Like everyone there, she bonds with them and grieves when the cancer is more powerful than anything the staff can offer. "I have a whole filing cabinet in my office for people who haven't made it," she said. "Every day I come in and that's the first thing I see."

When she works with patients, Carroll usually has specific goals, like helping them with anxiety about a test. The choir is meant more broadly to help employees take a break and recharge. The deep breathing during warmups and then the singing and breathing together have benefits similar to yoga or meditation, she said. She said research had shown music can improve mood and choral singing can make heart rates synchronize.

At a lunchtime rehearsal, it was easy to see choir members relax and brighten as the singing started, as though they had shed burdens, found new energy.

Carroll said the choir helps build camaraderie across departments. Mechanic is the only doctor. The group also includes a transport worker, nurse navigators, a genetic counselor, and fund-raisers.

Michelle Rodoletz, a Fox Chase psychologist, said singing together created a shared energy that's more powerful than singing alone. "You can practice yoga at home. You can sing in the shower, but there is something about coming together as group," she said.
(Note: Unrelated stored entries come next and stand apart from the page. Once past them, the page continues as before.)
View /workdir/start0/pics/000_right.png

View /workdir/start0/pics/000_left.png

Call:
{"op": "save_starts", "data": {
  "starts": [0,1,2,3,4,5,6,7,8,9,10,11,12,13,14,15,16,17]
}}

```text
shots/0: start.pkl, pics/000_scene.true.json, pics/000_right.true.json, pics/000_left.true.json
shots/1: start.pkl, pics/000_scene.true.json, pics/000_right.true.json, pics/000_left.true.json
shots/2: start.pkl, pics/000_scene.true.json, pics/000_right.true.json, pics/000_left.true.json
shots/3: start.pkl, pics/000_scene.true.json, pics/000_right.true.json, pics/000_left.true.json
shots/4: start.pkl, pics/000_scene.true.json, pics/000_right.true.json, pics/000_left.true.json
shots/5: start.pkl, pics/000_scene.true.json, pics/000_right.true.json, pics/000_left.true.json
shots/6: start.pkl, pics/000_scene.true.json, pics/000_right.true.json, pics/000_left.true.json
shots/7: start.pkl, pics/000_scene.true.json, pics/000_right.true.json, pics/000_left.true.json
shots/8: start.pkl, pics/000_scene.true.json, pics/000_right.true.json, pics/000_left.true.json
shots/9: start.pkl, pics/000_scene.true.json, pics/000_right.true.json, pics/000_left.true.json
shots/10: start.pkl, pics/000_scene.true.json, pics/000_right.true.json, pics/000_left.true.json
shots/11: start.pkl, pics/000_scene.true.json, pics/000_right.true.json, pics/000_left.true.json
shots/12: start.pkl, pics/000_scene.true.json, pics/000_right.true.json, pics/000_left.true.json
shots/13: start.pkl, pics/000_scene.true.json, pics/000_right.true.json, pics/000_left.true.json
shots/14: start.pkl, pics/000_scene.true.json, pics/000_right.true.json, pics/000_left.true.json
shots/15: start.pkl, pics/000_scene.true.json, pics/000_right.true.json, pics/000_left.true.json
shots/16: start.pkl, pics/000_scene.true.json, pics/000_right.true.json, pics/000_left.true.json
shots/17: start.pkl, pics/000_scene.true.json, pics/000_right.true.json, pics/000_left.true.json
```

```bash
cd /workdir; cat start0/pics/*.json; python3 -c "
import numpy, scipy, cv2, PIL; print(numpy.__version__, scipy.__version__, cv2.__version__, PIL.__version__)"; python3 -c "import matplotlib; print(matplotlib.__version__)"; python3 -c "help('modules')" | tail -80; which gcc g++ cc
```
Andrea Forman, a genetic counselor, said singing in harmony always made her feel better. "I like to think that it brings a human element to a cancer center with this scary word in the middle of our name," she said.

The room where patients get chemotherapy was the first stop for caroling. Even late in the day, many sat quietly or dozed as drugs dripped into their veins.

Eleanor Finch, who was getting a blood transfusion after chemo for ovarian cancer, appeared delighted as the group sang "Silver Bells." "I love it because I sing in my church and since I've been sick, I haven't been singing," she said. "This is wonderful."

A man across from her seemed to sleep through the set and the smattering of applause that followed the mini-concert. But as the choir said goodbye, he raised his head. "Thank you," he said.